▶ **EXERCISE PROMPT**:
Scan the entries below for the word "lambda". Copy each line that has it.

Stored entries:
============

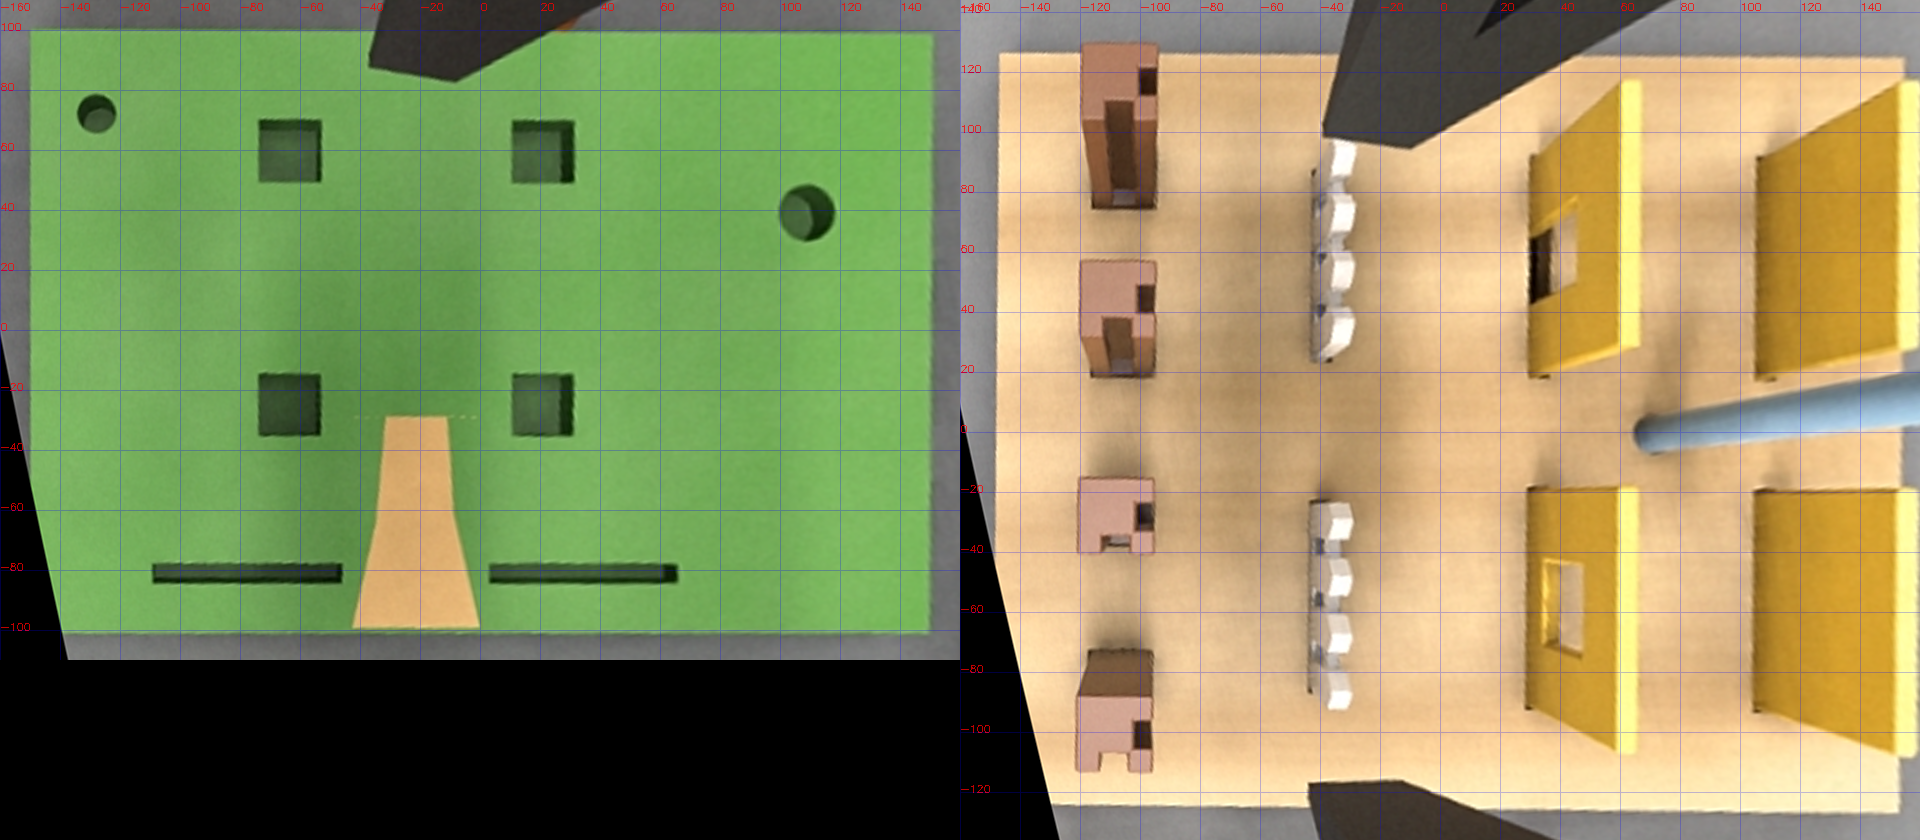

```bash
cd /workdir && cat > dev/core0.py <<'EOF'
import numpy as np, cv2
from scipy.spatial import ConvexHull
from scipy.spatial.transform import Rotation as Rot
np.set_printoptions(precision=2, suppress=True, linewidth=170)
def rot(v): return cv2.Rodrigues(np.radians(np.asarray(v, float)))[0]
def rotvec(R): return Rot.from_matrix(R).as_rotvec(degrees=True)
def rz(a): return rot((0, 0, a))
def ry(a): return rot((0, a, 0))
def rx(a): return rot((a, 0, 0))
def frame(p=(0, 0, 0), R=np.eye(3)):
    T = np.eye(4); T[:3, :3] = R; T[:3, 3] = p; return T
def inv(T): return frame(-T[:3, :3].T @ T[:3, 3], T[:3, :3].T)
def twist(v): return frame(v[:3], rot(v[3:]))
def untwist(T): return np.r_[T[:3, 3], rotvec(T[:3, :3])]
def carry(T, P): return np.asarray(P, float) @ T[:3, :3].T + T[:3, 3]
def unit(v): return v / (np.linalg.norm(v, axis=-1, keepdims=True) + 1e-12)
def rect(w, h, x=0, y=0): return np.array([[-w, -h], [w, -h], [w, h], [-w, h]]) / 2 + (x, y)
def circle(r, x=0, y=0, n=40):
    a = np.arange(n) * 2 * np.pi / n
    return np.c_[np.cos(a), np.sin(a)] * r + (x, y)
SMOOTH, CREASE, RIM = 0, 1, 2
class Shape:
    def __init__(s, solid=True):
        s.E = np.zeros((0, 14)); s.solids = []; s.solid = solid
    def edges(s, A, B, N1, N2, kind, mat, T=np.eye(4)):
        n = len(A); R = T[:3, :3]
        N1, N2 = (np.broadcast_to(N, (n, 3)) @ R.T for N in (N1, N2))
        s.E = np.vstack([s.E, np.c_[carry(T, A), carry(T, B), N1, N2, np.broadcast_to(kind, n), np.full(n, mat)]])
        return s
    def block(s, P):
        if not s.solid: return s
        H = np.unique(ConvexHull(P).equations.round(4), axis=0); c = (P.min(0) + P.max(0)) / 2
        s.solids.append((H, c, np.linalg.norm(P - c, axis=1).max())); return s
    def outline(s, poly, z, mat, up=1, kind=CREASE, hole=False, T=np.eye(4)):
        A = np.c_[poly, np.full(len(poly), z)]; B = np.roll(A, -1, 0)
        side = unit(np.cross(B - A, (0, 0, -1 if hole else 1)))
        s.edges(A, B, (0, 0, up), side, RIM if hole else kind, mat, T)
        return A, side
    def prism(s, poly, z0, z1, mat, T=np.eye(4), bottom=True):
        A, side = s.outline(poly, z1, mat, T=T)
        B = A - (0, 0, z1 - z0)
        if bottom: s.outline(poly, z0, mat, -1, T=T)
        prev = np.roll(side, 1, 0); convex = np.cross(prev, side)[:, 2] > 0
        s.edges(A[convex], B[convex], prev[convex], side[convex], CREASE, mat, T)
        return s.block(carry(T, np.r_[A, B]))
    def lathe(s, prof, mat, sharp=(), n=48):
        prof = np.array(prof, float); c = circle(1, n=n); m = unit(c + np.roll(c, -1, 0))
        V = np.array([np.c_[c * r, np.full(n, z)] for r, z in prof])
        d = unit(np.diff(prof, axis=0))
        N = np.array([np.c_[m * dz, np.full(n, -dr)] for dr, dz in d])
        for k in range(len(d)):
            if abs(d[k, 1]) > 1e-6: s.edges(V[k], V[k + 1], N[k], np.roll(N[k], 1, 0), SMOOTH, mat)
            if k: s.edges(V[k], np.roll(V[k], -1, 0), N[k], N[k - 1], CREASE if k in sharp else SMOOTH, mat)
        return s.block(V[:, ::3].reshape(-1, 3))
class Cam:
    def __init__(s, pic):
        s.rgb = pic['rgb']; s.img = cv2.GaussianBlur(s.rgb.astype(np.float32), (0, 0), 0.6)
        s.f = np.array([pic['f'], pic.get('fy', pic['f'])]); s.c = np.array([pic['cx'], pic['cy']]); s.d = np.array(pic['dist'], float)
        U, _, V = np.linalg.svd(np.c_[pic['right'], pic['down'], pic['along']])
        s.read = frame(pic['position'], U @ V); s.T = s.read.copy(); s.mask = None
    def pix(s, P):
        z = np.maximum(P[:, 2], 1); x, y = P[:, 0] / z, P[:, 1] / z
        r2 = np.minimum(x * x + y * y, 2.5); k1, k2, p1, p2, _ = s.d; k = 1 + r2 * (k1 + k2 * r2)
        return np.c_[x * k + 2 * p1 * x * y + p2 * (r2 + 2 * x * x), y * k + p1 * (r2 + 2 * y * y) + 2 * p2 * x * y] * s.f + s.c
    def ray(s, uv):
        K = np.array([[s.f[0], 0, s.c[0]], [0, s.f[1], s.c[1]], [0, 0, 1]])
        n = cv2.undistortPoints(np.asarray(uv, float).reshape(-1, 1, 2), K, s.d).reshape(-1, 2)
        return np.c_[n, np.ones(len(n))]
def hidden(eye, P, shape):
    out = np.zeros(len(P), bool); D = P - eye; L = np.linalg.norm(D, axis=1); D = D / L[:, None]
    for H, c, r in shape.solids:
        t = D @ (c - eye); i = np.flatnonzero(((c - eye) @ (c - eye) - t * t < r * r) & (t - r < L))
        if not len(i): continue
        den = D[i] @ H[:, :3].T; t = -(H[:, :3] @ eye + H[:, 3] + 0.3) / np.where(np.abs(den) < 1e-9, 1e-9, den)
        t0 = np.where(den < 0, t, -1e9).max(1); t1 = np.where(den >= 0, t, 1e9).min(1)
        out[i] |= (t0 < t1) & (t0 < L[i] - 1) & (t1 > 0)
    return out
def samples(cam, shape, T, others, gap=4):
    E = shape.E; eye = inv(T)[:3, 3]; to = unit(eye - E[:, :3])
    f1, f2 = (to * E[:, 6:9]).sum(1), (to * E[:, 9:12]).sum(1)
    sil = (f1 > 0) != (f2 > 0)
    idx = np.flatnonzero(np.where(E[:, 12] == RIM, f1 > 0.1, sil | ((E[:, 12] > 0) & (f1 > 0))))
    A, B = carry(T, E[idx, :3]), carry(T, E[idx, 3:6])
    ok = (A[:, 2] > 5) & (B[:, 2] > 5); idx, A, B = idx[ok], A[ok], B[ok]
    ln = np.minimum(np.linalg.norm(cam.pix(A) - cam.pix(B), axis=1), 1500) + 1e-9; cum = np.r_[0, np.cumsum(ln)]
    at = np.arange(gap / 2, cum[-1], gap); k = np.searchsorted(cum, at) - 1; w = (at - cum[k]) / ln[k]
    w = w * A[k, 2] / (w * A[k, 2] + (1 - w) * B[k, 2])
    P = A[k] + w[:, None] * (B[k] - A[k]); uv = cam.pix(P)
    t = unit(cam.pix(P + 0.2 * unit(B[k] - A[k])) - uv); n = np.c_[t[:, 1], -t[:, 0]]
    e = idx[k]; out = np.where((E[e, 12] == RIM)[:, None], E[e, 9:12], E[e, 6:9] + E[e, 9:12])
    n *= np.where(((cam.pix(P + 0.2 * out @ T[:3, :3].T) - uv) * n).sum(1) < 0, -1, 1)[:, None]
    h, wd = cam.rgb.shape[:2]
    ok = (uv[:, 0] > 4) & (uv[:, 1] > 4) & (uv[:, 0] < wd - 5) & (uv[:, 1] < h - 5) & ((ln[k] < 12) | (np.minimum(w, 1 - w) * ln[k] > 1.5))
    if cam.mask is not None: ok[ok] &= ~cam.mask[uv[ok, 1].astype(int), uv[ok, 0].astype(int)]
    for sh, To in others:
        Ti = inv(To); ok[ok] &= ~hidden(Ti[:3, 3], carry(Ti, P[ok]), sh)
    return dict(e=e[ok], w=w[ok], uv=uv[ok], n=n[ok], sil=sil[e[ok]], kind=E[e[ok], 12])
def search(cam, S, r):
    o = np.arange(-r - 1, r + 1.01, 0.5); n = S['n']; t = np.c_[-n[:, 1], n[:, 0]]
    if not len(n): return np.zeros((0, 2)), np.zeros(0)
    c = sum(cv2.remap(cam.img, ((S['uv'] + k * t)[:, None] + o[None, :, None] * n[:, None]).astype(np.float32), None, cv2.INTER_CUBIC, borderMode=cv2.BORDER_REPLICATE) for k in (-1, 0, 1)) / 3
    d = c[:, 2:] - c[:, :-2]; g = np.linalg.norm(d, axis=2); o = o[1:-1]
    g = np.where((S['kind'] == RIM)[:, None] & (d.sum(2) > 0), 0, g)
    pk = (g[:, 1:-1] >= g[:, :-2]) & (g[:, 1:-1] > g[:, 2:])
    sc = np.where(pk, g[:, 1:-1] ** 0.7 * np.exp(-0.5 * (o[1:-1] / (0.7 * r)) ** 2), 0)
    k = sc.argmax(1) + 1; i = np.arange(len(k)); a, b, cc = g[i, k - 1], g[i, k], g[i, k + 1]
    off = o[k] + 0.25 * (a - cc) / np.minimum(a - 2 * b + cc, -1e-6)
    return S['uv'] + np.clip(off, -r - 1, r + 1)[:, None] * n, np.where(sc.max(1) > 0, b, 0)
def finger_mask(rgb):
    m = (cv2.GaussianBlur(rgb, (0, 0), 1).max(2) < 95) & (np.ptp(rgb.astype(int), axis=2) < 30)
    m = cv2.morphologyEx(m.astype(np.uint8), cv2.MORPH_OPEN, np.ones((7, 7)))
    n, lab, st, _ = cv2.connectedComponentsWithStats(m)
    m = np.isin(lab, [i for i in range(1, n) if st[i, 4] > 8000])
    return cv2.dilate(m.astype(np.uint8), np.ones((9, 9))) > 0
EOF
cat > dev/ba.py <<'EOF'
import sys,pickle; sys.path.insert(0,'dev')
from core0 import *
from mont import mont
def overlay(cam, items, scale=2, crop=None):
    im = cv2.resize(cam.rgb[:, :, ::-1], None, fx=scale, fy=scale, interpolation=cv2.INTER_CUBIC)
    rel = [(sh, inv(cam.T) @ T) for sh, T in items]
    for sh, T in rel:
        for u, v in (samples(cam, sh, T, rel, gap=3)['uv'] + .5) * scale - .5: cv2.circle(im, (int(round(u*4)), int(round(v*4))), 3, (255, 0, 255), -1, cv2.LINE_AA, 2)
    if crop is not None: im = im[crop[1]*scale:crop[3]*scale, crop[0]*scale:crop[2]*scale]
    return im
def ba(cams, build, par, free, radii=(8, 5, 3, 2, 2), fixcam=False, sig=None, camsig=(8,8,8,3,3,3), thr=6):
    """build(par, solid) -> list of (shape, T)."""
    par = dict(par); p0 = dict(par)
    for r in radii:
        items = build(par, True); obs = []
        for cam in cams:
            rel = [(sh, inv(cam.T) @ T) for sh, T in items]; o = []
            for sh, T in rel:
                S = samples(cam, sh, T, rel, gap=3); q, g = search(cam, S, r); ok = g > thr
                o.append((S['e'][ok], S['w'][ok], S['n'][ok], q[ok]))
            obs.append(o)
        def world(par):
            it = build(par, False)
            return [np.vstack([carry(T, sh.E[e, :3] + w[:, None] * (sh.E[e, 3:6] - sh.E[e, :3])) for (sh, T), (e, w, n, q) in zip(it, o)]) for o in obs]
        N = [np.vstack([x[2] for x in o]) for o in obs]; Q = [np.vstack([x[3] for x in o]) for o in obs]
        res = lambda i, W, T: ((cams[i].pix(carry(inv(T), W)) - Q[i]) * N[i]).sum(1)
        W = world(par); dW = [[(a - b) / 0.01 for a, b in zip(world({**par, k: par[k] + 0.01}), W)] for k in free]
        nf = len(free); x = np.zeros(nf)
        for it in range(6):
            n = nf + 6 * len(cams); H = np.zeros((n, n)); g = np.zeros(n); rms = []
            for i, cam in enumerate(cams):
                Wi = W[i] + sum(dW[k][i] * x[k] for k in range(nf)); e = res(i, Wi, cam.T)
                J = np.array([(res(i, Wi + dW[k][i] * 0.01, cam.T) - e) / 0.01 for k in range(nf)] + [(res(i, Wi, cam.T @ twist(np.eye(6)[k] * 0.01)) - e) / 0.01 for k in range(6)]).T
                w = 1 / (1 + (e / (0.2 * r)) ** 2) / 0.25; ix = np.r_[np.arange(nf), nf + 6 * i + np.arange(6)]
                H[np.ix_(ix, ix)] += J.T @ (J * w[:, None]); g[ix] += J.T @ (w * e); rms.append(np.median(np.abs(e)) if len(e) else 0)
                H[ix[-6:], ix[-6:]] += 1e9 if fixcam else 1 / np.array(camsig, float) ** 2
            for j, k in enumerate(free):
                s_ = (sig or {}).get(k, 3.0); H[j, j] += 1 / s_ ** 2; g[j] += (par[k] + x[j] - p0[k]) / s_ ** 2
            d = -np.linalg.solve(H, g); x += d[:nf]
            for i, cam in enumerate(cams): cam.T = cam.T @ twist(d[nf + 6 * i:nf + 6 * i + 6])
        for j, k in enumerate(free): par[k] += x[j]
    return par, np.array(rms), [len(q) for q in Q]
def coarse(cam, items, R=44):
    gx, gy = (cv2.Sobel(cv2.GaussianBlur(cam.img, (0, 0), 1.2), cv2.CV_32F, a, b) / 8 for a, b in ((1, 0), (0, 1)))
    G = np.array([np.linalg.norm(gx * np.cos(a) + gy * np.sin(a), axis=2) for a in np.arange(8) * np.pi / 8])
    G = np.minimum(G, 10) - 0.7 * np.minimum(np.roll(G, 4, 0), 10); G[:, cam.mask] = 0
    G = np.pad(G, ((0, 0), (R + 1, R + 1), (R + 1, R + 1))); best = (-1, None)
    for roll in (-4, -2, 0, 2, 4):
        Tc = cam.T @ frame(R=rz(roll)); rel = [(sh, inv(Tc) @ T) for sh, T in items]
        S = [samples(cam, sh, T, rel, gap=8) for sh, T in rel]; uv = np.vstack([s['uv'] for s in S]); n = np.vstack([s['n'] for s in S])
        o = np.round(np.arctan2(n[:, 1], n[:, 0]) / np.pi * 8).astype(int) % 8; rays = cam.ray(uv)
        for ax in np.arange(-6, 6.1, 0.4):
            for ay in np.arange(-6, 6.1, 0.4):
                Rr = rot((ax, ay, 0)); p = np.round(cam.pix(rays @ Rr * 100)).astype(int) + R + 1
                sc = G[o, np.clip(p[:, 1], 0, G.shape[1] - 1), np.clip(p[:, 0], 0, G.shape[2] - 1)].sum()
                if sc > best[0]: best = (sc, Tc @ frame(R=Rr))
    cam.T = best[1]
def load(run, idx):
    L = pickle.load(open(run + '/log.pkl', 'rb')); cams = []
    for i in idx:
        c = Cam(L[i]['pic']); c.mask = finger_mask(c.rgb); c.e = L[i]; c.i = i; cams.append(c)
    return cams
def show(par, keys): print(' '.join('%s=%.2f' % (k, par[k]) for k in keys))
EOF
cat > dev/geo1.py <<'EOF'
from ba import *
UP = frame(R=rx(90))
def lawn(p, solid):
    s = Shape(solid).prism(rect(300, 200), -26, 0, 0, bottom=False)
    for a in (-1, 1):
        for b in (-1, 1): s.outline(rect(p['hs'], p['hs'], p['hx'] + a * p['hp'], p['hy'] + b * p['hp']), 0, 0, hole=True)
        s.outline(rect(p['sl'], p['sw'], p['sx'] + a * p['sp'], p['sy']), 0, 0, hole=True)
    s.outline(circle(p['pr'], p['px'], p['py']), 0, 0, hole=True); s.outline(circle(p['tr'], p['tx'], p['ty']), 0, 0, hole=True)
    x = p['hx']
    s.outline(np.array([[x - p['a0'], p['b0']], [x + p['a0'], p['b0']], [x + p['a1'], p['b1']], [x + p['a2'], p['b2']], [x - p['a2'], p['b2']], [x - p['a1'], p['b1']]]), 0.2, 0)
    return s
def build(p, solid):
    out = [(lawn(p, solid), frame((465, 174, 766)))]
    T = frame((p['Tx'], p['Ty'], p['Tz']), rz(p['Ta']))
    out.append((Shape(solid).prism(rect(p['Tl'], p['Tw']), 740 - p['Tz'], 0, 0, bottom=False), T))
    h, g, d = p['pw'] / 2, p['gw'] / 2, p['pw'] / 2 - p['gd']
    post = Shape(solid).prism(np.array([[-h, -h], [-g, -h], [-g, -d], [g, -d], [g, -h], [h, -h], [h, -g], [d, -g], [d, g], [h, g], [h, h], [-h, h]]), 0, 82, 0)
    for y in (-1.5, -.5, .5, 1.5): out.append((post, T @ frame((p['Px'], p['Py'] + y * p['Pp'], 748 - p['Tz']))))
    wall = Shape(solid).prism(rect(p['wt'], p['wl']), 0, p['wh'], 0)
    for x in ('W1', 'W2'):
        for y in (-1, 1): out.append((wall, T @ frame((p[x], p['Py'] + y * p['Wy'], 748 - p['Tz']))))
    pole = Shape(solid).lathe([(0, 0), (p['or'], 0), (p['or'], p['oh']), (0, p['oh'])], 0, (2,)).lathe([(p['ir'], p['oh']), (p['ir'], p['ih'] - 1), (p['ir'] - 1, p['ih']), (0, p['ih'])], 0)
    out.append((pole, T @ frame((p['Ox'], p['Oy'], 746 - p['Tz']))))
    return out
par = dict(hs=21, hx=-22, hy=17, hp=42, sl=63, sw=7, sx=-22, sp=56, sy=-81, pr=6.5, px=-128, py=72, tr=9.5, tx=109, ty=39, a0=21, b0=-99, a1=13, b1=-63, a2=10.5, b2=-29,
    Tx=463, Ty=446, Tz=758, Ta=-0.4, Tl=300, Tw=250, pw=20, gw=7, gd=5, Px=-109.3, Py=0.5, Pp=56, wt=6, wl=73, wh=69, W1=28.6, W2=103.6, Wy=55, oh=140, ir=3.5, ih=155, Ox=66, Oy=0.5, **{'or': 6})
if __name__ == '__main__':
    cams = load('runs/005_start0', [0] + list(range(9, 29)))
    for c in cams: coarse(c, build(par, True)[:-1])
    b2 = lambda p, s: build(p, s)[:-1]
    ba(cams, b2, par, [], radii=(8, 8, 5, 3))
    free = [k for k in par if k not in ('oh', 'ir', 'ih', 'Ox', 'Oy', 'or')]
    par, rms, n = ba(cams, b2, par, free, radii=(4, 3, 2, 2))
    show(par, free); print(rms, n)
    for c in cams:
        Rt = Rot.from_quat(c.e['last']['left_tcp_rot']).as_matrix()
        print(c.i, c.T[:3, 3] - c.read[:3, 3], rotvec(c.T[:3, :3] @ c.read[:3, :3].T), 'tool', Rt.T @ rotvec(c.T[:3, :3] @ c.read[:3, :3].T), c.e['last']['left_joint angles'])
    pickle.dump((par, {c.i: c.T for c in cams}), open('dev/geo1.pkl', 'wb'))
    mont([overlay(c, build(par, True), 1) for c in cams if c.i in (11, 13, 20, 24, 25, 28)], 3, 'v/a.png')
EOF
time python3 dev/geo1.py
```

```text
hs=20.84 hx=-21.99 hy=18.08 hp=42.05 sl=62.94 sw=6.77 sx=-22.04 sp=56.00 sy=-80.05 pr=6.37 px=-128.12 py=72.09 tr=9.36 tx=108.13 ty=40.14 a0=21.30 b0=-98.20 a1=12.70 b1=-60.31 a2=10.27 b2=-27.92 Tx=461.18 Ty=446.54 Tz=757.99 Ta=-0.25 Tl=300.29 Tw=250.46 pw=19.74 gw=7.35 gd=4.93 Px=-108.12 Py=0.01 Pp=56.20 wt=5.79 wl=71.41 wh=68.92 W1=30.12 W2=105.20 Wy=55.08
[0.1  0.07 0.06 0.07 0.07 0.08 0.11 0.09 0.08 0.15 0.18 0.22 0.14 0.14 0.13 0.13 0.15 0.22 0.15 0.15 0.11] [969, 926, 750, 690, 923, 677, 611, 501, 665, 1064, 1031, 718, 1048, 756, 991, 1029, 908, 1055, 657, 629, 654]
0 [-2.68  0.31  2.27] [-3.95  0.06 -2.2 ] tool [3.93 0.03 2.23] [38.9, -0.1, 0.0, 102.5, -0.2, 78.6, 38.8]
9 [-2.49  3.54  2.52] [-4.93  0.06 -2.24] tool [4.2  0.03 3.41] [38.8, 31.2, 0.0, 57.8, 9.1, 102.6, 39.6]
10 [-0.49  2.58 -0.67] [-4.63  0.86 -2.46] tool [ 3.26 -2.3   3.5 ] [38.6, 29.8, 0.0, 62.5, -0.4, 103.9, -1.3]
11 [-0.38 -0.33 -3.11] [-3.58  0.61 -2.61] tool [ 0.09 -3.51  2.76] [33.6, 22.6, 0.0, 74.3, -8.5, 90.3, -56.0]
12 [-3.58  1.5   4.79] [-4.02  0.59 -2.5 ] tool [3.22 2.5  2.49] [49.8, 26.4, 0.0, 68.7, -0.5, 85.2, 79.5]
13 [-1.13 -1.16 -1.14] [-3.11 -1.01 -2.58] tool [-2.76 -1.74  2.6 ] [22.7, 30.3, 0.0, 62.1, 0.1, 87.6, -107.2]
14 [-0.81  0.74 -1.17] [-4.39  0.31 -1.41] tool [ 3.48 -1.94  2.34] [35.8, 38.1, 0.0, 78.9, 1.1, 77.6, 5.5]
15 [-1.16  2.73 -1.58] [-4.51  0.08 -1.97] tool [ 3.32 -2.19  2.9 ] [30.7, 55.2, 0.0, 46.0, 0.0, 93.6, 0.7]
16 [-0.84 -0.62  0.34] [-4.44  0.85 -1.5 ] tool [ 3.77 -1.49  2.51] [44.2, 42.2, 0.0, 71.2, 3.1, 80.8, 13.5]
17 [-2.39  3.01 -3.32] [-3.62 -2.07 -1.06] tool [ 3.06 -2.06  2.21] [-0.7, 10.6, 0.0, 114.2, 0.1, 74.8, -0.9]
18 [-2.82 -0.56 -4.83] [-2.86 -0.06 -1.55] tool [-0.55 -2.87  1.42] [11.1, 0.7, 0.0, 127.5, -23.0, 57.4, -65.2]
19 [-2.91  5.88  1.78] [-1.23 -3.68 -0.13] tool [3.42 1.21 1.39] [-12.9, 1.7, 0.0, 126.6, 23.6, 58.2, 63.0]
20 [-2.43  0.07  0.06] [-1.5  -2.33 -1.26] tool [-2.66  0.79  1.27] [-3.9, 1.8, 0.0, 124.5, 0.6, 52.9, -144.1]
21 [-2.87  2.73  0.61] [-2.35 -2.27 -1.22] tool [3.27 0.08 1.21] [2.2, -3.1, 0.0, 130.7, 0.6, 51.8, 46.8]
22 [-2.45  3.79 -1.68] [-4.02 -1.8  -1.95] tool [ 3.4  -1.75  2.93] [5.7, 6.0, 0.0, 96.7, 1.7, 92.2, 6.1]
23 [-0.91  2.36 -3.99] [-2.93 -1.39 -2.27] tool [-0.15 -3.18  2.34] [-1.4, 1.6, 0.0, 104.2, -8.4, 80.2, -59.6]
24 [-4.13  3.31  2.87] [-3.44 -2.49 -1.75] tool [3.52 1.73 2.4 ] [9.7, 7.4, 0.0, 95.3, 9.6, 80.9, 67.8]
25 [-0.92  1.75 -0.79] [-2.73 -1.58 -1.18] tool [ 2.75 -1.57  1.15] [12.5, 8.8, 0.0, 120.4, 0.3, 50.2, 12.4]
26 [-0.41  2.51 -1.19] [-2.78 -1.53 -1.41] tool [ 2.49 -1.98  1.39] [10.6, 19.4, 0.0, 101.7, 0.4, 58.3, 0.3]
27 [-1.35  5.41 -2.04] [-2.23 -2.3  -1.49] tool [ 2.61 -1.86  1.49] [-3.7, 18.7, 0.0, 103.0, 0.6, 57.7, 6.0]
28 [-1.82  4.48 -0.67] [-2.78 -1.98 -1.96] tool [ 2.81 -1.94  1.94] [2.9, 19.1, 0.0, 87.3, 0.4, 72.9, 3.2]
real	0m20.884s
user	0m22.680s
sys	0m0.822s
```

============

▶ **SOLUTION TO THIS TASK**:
        res = lambda i, W, T: ((cams[i].pix(carry(inv(T), W)) - Q[i]) * N[i]).sum(1)
    b2 = lambda p, s: build(p, s)[:-1]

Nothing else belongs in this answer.